„Die Europäer haben die Uhr, die Afrikaner die Zeit.“ Wie wahr dieser Satz ist, ja, was er überhaupt bedeutet, das weiß Albert Karschti seit seiner Rückkehr aus Ruanda nur zu gut. Sechs Wochen lang war der pensionierte Bergbau-Ingenieur, Mitglied der Bezirksvertretung Alt-Oberhausen und Pirat, in dem ostafrikanischen Land. Er half als Senior-Experte beim Aufbau moderner Bergwerke. Ein Aufenthalt, der starken Eindruck hinterlassen hat.

ZukunftsorientierteEntwicklungshilfe

Als die Anfrage aus Bonn kam, dem Sitz des Senior-Experten-Service, der Stiftung der deutschen Wirtschaft für internationale Zusammenarbeit, da hatte Albert Karschti zunächst einmal Bedenken. Alles, was er über Ruanda wusste, wirkte nicht gerade einladend: „Aids, Genozid, Gefahr. Irgendwie hörte sich alles nach Problemen an.“ Doch sein Wissenshunger siegte, auch sein Wunsch, die Zustände in dieser Welt mit dem eigenen Zutun zu verändern. „Eine Art zukunftsorientierte Entwicklungshilfe“, so beschreibt der 59-Jährige die Arbeit, die er in Ruanda ehrenamtlich geleistet hat.

Die Menschen dort zu stärken, war für ihn mindestens genauso wichtig wie ihre miserablen Arbeitsbedingungen zu verbessern.

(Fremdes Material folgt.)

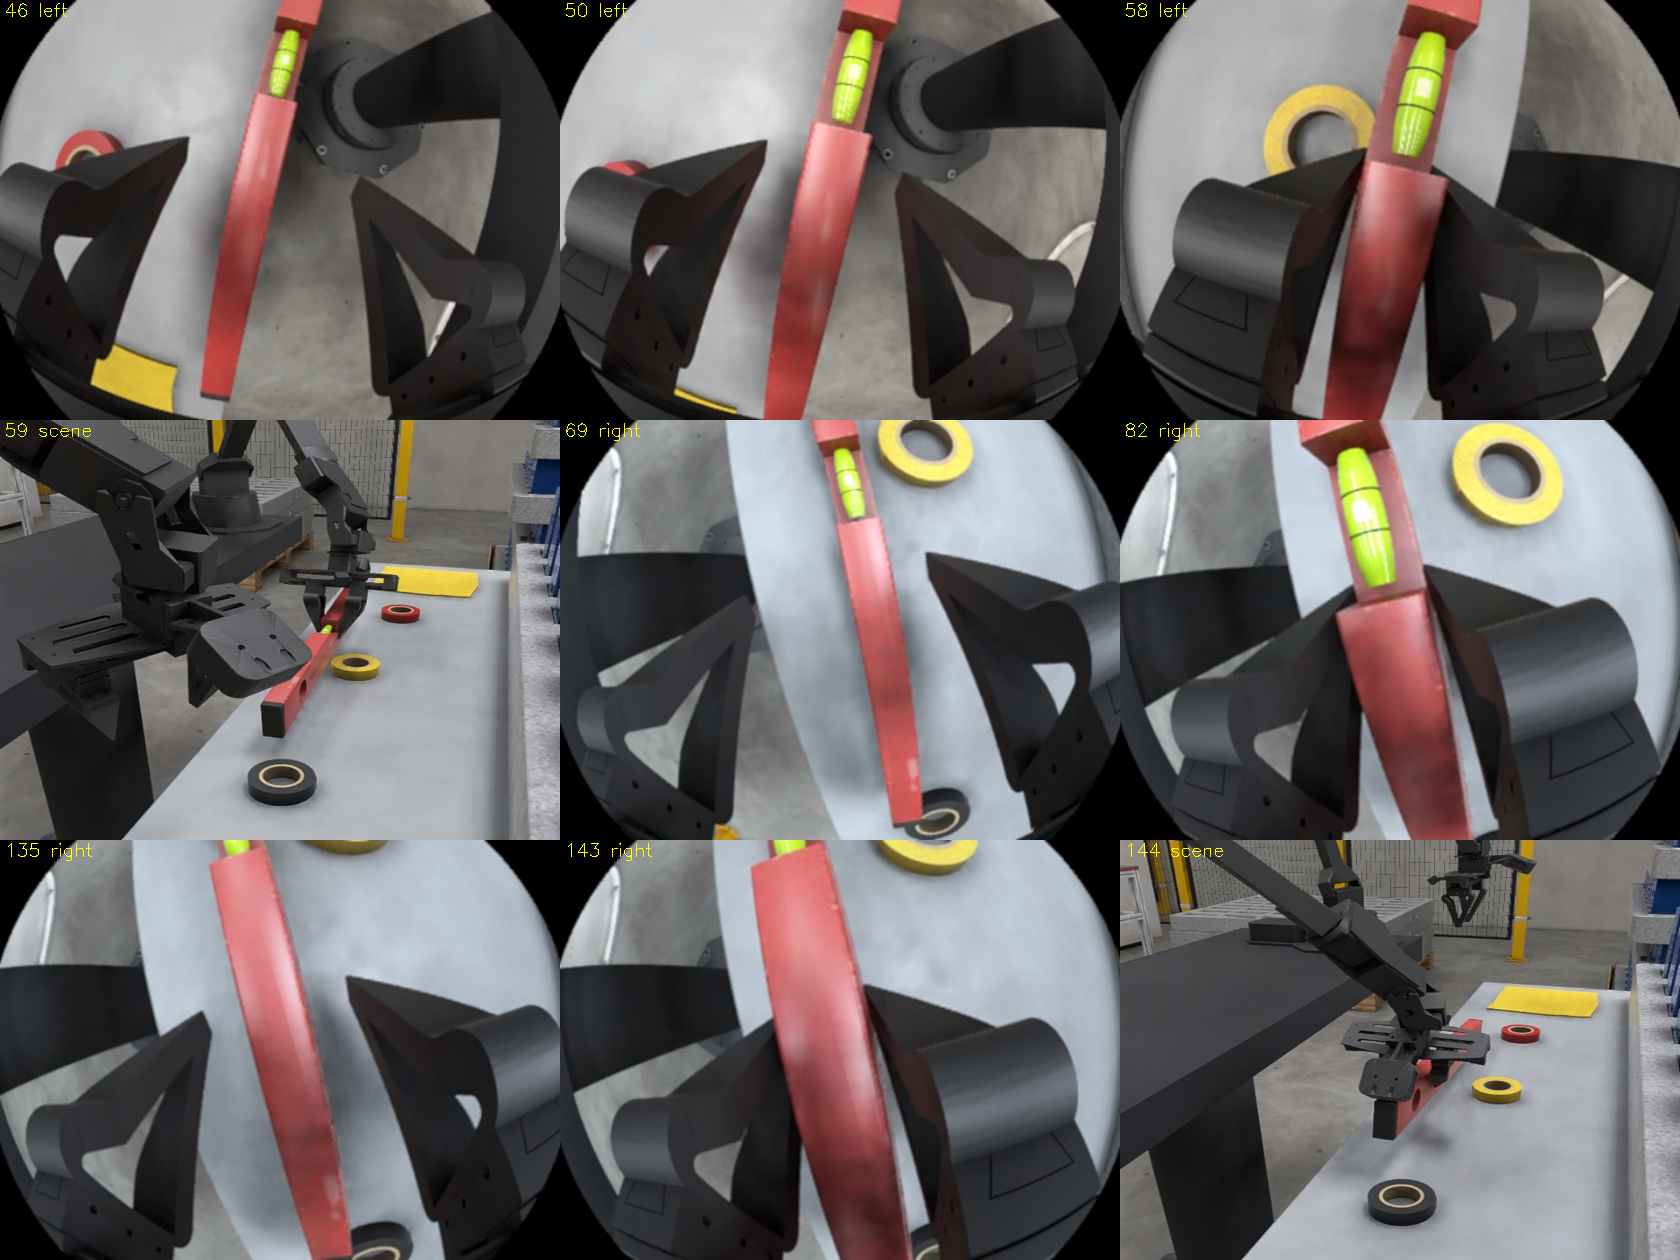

Wie schwierig es werden würde, von außen helfend und verändernd einzugreifen, das sollte Karschti gleich zu Beginn seines Besuchs in Nyamata, einer Stadt südöstlich der Hauptstadt Kigali, zu spüren bekommen. Er schenkte einem Jungen tausend Ruanda-Francs, etwas mehr als einen Euro. Eine Menge Geld, wenn man bedenkt, dass ein Bergarbeiter auf einen Lohn von drei bis vier Euro kommt. Das Resultat: Der Junge durfte mehrere Tage nicht in die Nähe des Deutschen kommen. „Ich habe ihn in seinem sozialen Gefüge geschwächt“, sagt Karschti. „Das war ein Riesenfehler.“ Der Junge hatte plötzlich mehr Geld als die Älteren, die Rangordnung stand Kopf. Karschti lernte daraus – und fand einen besseren Weg, den Jungen zu unterstützen: „Ich habe einem Studenten Geld gegeben, damit er ihm das Lesen und Schreiben beibringt.“

Nicht die große Armut oder die lebensgefährlichen Arbeitsbedingungen in den Bergwerken seien schockierend gewesen für Karschti. Nicht die Kinderarbeit oder die Lehmhütten, die beim nächsten Regen hinwegzuspülen drohten, sondern: „Dass die Menschen trotz alledem so fröhlich und offen sind.“

Einem Leben wie im Mittelalter sei Karschti in Ruanda begegnet. Mit Menschen, die ihr Wasser aus Brunnen holen, die 15 Kinder haben und kein anderes Transportmittel als ein Fahrrad. Er hat Hunger gesehen und Schmutz, und Sträflinge, die durch die Stadt geführt und als Tagelöhner angeboten werden. Was er auch erlebt hat: ein riesiges Interesse an Technik und Kommunikation („Manche haben sogar zwei Handys“), starkes Gemeinschaftsgefühl, einen tiefen Glauben, Spiele, Musik und Tanz – und das vom frühen Morgen an: „Die Menschen leben im Rhythmus der Natur. Um fünf Uhr geht es schon los, da pulsiert das Leben. Mit Ausschlafen war da nix.“

Den bewegendsten Moment jedoch erlebte der Oberhausener beim Besuch der Gedenkstätte für den Völkermord an den Tutsi. 1994 hatten Angehörige der Hutu eine Million Menschen massakriert. Ein Friedensprojekt bringt Opfer und Täter zusammen. So stand eine Tutsi-Frau jenem Mann gegenüber, der ihr den Arm abgehackt hatte. Kein Hass, kein Zorn. „Das war unglaublich“, sagt Karschti.

Er will auf jeden Fall wieder nach Afrika reisen, mehr erfahren über die Menschen dort – und von ihnen lernen.